Ironic, he thought, she’s teaching her grandfather to suck eggs. I’ve been through school on this one. She’s found out the hard way.

Out of the corner of his eye he saw the camera swivel slowly away from them.

‘There’s at least fifty monitor screens inside,’ she said, ‘they can’t watch them all at once. As soon as it’s facing the other way, we have to go quickly.’

‘Go where?’ he said, looking at the fence, but she glanced up at the camera and was off, straight into the bushes. He followed, pushing between the branches and found himself up against the wire mesh, next to her.

‘Damn,’ she said, ‘they’ve fixed it. There was a gap here last time. We’ll just have to climb.’

Climb? He looked up at ten feet of mesh. ‘Won’t someone see us?’

‘Maybe. Maybe not.’ He was talking to her feet. She was up the fence like a cat and he had to go after her. His feet were bigger than hers and the toes of his shoes were blunter so it was hard to get much purchase in the diamond gaps of the mesh. His fingers took the strain, making him wish for gloves. He felt as vulnerable as it was possible to be as they climbed higher, certain that at any moment someone would look out of a window or glance at a monitor. He pushed the thought out of his mind and went on climbing, aware that Heather had already reached the top and swung quickly down the far side.

The top was the worst bit, something he hadn’t been good at even on the assault courses of his extension training, a knife-edge frontier, defying balance. Heather’s voice reached him.

‘Roll over it. Reach down for a handhold, head first, and swing your body down.’

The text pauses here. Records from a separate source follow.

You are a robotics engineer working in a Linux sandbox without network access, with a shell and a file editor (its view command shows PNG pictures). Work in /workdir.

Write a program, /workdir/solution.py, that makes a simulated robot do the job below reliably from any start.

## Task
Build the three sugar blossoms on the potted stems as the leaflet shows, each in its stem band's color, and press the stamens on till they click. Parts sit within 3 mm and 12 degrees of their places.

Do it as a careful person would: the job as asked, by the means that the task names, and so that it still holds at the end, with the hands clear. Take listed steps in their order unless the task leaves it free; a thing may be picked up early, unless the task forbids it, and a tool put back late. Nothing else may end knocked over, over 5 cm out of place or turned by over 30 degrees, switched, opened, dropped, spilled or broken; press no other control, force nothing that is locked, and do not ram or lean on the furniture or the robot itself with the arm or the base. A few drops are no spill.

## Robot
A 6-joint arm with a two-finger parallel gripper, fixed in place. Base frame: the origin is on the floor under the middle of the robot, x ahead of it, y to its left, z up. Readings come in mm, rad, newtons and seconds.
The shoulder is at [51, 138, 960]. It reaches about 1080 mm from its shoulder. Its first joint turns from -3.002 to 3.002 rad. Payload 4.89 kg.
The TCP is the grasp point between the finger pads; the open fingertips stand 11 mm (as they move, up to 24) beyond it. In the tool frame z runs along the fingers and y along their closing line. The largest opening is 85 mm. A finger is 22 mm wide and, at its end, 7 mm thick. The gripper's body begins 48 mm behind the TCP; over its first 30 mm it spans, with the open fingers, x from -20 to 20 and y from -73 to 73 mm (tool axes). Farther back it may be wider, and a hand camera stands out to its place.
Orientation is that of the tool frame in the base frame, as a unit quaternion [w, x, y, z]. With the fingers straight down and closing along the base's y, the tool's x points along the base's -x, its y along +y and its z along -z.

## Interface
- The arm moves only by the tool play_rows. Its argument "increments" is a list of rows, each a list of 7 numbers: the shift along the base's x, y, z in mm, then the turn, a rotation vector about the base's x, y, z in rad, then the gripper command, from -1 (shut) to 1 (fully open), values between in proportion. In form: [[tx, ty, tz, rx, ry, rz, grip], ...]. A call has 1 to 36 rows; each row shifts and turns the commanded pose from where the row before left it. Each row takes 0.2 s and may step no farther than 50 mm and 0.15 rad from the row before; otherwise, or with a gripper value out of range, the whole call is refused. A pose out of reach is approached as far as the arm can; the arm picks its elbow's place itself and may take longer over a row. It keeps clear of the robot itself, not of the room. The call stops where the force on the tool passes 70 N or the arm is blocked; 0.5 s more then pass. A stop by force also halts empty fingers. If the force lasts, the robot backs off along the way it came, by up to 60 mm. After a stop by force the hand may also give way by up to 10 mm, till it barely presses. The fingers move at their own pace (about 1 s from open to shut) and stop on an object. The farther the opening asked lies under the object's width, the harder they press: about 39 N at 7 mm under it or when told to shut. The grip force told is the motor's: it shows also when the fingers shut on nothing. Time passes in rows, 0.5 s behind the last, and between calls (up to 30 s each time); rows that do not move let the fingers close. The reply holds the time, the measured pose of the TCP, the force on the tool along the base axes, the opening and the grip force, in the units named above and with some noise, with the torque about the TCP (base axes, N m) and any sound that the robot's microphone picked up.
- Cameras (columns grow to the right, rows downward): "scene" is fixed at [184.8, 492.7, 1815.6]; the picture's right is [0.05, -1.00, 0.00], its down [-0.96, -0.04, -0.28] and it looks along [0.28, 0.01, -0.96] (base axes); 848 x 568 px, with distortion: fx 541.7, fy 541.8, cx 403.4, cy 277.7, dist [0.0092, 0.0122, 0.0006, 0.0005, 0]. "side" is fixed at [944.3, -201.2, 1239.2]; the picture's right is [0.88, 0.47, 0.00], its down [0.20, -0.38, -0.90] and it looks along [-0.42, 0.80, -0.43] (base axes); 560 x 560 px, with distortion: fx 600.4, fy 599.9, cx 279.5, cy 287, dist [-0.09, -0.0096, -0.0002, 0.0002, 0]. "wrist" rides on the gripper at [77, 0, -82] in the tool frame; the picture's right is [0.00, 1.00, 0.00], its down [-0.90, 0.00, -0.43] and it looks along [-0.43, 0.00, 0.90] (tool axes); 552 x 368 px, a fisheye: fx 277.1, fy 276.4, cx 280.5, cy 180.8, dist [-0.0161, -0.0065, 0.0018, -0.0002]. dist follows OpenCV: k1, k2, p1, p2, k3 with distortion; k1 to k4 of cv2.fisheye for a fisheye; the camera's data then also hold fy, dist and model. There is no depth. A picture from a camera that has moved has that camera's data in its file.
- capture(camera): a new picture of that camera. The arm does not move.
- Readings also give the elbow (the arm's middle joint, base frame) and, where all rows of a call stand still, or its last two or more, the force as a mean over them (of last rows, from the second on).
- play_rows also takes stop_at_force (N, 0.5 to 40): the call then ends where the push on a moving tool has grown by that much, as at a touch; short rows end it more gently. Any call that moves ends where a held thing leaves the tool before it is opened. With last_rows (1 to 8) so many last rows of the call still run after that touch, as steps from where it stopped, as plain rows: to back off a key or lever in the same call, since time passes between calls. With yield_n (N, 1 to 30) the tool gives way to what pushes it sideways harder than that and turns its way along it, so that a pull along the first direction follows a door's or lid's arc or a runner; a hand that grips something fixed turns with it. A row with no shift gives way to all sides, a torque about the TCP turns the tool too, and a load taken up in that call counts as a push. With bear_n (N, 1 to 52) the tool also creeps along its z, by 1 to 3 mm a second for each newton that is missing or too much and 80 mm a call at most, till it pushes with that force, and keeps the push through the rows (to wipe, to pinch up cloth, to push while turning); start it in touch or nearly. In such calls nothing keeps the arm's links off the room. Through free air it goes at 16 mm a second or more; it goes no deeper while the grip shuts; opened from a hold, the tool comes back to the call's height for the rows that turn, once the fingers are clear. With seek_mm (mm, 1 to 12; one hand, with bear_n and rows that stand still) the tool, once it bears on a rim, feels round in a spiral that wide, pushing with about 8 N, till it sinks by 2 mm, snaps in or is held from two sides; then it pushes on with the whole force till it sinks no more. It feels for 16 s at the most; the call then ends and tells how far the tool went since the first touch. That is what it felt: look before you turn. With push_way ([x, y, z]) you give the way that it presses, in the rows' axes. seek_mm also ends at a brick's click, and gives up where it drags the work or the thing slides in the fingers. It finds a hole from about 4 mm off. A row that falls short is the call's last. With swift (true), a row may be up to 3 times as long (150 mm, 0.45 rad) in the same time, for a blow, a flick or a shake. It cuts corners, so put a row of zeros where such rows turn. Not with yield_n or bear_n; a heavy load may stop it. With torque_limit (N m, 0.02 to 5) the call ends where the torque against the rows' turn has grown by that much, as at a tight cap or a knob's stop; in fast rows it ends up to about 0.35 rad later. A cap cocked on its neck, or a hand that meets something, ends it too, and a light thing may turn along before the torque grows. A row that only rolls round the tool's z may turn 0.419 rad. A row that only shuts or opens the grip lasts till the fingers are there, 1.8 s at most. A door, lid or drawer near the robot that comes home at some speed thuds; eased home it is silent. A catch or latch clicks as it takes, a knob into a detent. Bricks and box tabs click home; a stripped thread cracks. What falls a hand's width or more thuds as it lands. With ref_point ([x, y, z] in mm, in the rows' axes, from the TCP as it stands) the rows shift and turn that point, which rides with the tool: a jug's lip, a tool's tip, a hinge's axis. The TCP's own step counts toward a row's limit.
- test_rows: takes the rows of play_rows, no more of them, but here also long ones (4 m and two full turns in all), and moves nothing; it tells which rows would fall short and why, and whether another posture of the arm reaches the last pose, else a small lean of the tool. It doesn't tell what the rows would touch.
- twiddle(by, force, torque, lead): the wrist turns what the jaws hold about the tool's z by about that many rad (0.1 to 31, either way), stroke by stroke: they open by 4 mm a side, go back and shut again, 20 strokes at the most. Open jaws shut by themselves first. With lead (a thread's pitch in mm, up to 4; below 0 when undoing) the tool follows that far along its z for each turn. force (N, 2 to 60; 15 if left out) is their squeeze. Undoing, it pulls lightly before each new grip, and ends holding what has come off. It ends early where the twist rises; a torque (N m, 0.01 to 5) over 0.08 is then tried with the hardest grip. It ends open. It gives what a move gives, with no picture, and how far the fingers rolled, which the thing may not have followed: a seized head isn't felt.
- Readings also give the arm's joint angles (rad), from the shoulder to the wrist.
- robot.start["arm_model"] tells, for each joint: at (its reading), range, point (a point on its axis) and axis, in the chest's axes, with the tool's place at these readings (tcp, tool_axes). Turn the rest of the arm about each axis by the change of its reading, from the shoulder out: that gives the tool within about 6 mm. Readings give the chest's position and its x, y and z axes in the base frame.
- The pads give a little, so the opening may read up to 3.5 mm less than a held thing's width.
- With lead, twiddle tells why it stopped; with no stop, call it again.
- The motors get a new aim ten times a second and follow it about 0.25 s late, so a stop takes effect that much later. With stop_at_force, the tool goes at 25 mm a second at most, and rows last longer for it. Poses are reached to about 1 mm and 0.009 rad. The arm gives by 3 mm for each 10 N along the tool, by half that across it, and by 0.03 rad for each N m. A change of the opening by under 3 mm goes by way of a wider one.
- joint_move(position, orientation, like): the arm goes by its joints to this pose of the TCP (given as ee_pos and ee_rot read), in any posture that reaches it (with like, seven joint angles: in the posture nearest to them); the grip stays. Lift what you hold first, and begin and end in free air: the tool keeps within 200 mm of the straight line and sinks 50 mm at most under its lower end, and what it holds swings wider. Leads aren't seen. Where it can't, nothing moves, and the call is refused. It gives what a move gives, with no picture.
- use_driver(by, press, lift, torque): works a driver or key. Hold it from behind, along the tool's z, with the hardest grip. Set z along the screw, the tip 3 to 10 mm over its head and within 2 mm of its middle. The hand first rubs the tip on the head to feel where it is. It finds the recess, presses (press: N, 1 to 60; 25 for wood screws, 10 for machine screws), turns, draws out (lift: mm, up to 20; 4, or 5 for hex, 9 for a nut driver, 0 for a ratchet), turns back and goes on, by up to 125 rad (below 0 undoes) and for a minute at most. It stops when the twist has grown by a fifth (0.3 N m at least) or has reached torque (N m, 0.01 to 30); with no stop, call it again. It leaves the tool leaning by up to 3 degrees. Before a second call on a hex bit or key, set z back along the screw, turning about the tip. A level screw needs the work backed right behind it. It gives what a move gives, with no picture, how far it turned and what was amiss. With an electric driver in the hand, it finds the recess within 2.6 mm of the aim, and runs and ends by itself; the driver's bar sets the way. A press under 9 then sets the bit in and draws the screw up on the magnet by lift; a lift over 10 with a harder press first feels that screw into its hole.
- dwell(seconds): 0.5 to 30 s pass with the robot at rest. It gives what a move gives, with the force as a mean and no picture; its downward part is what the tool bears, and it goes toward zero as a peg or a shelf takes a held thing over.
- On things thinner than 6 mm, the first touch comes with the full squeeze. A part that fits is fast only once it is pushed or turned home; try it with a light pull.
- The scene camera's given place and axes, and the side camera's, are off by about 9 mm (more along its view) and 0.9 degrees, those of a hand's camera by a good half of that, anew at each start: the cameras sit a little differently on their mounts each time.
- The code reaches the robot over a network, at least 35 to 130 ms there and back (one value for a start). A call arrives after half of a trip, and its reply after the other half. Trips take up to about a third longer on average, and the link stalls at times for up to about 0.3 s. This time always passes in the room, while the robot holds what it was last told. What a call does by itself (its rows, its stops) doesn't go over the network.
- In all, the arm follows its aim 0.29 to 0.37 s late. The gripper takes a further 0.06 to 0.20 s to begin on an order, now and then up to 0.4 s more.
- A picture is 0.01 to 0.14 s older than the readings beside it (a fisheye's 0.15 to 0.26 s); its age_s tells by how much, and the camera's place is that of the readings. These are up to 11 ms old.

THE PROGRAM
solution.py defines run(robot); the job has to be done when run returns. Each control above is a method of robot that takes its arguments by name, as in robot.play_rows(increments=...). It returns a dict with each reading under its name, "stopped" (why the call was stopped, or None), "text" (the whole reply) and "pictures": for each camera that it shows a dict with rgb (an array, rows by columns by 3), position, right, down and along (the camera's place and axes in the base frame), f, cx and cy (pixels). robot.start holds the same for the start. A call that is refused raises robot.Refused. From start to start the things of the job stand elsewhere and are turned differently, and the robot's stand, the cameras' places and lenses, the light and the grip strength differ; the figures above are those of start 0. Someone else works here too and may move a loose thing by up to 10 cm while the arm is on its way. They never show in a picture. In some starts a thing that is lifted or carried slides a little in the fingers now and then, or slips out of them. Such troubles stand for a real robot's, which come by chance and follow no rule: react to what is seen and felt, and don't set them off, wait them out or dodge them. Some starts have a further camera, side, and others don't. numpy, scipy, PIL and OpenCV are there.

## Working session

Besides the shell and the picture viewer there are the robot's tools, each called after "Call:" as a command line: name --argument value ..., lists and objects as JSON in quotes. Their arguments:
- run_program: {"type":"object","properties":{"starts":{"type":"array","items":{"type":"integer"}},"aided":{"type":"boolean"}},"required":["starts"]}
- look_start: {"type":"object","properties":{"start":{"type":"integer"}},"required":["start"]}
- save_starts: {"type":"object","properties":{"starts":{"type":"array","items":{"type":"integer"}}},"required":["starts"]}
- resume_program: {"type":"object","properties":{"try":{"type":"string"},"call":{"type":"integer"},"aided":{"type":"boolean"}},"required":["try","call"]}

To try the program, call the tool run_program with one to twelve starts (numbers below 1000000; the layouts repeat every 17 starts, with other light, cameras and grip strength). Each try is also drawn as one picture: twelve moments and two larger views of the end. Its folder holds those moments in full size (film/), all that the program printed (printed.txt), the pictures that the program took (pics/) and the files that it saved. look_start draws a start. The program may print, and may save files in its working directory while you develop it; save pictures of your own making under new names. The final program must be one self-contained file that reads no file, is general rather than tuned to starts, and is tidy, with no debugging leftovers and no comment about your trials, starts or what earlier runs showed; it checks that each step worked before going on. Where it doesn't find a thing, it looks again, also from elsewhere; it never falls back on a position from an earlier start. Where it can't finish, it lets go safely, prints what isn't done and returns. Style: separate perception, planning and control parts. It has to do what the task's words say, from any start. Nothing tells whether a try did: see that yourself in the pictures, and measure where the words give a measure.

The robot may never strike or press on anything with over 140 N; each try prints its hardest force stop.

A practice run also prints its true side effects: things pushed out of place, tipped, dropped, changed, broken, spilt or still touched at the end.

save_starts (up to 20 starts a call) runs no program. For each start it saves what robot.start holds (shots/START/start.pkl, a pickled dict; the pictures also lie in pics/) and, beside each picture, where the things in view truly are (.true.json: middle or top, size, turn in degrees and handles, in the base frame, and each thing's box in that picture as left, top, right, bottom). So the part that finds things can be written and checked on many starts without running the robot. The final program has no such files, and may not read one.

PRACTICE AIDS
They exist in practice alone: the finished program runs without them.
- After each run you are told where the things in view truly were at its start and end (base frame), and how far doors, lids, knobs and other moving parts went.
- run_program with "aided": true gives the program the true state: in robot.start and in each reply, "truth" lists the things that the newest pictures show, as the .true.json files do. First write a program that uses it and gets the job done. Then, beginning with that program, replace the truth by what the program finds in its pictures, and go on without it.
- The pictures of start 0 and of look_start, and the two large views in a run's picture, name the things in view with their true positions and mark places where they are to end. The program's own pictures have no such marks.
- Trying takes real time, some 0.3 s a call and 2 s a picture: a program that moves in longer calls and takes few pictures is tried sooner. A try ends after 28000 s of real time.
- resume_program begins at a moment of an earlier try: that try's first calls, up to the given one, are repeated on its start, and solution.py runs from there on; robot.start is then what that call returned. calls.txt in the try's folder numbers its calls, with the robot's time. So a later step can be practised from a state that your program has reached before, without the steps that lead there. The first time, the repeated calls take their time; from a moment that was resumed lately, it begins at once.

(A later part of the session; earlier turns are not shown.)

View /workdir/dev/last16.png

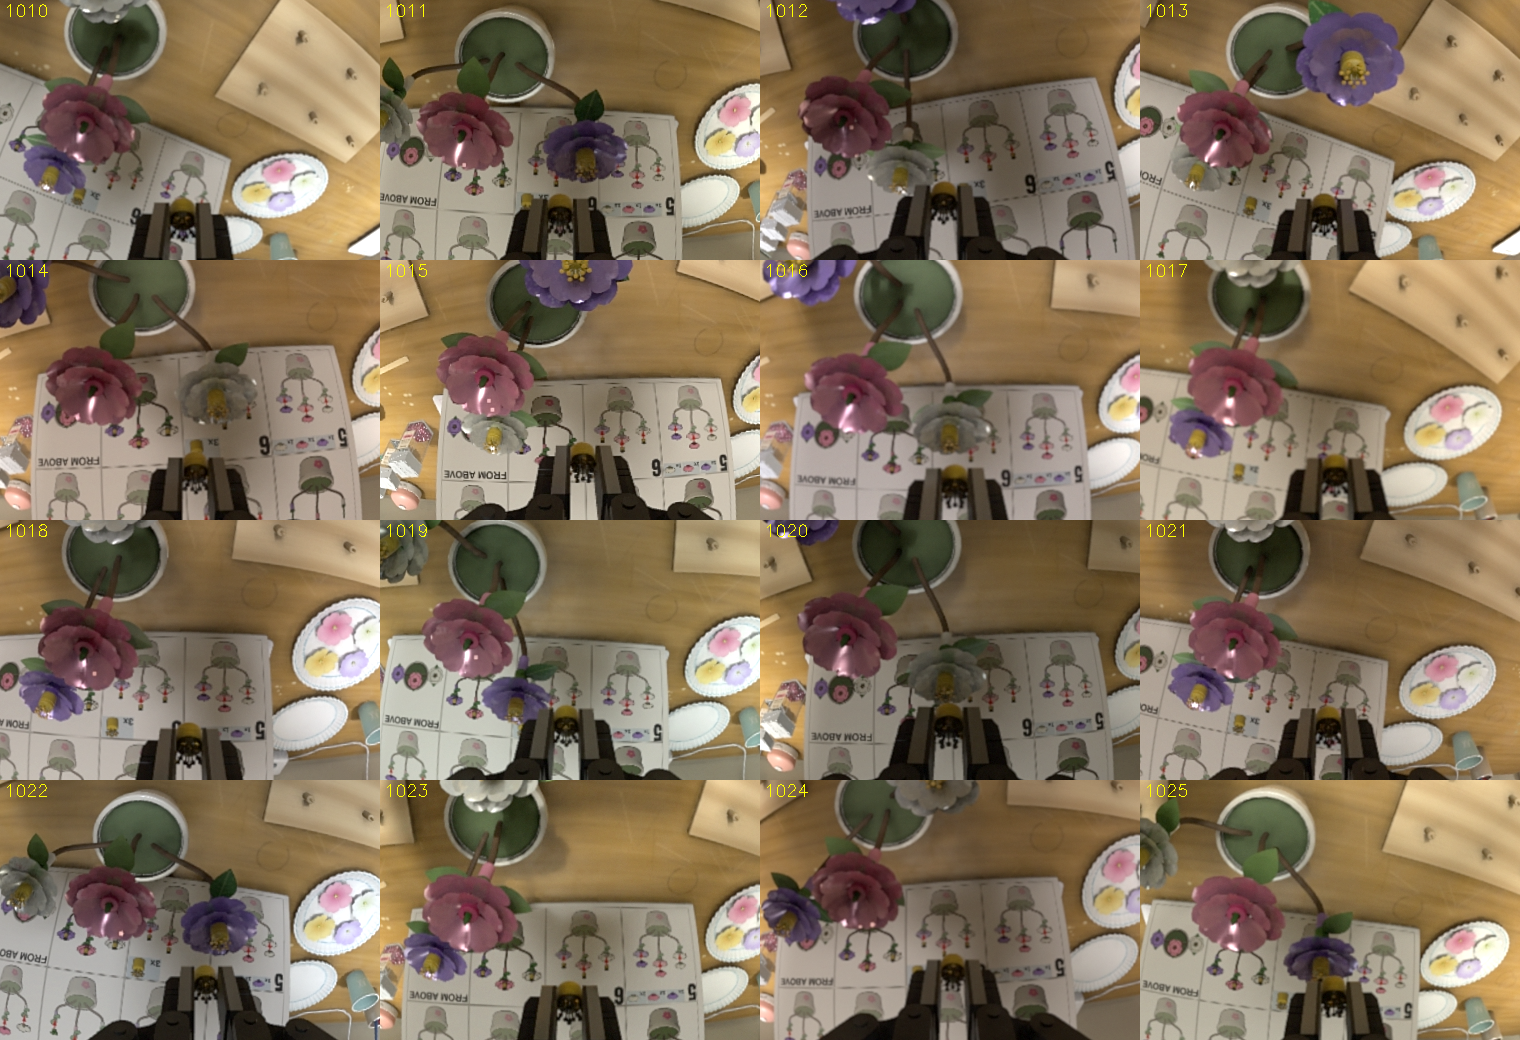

That hurt. His fingers, hooked into the narrow wire, took the full momentum of his thirteen stones swinging downwards. When they could take no more, he let go and fell the remaining distance, rolling as he hit the ground and coming up panting, but unhurt.

‘Right,’ she said, ‘I’ll tell you about it as we walk, but don’t look round like a tourist – only if I point things out. You’ve got to be so engrossed in me that no one expects us say anything to them as we pass. Talk very quietly though in case they hear your accent.’

They’d crossed a strange national border into a mongrel land where the worst of British council house architecture was surrounded by a sedimentary layer of Americanization. Some of the cars parked at the kerb seemed to rival the houses in size. Bright red and yellow plastic was everywhere, slides, sandpits, climbing frames; their colours, designed to battle Texan sunshine, undimmed by the Yorkshire sky’s feeble challenge.

There were houses both sides of the curving road, brick houses built in ugly little terraces, four to each terrace with open grass around them. Beyond the houses they came to a school with a red roof, bright pictures taped to the windows surrounded by a playground full of more climbing frames, ladders, scrambling nets though the plastic was here replaced by wood, soaked in red ranch-paint. After that was a bank with an unfamiliar cash machine in the wall, then a big building with a glass conservatory built on one side in which they could see people eating.